The artwork and animation was done by a newer studio called Lerche, who previously animated shows like Astra: Lost In Space, Toilet-Bound Hanako-kun, Monster Musume, and Radiant. While the characters don't display much in terms of movement and motion (Though Hanako-kun is a lot worse about this), the series makes up for it with lush backgrounds and a subdued, low key artstyle that perfectly conveys the sheer beauty of the world around our two leads. I've heard that some people took issue with Lerche's usage of manga-style panels for certain parts, but I personally wasn't bothered by them. I thought that they worked just fine for the scenes they were used for, and weren't overused.
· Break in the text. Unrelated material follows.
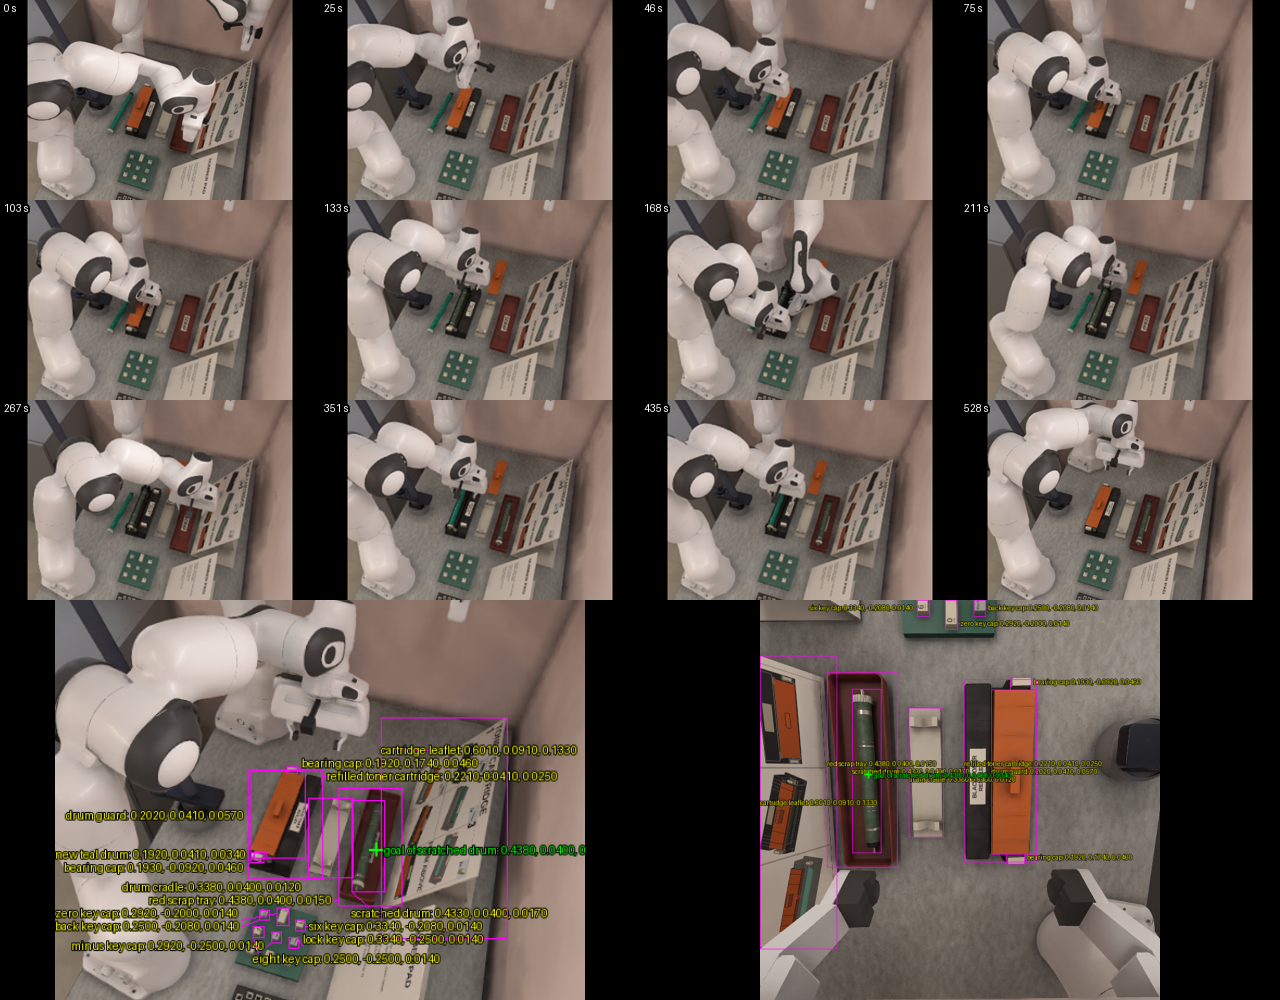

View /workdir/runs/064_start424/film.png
The soundtrack is also a joy to listen to, with every piece fitting the feel and atmosphere of the series, from loud, energetic cowboy fiddles to soft, soothing piano music for the quieter parts. Honestly, the only thing I can see people take issue with is that it's deliberately slow paced and lacking in action. This isn't a series for people who want to see blood-pumping fights or guys screaming at each other constantly. Hakumei and Mikochi is a slice-of-life through and through and knows what its supposed to be. That being said, I'm admittedly not a fan of episode 8, because its whole tone and premise felt jarring and out of place for a series like this. It's not a bad episode or anything, but it just seemed to come out of nowhere and really clashed with the rest of the series. But it's just one episode out of twelve, so I think I can let it slide.
In terms of iyashikei series, Hakumei and Mikochi is one of the best the genre has to offer. It's a sweet, charming little time-killer that's perfect for when you want to wrap yourself in a blanket, sit by the fireplace, drink hot chocolate, and relax on a snowy winter day. It's sweet, its wholesome, and definitely worth your time if you're willing to give it a chance.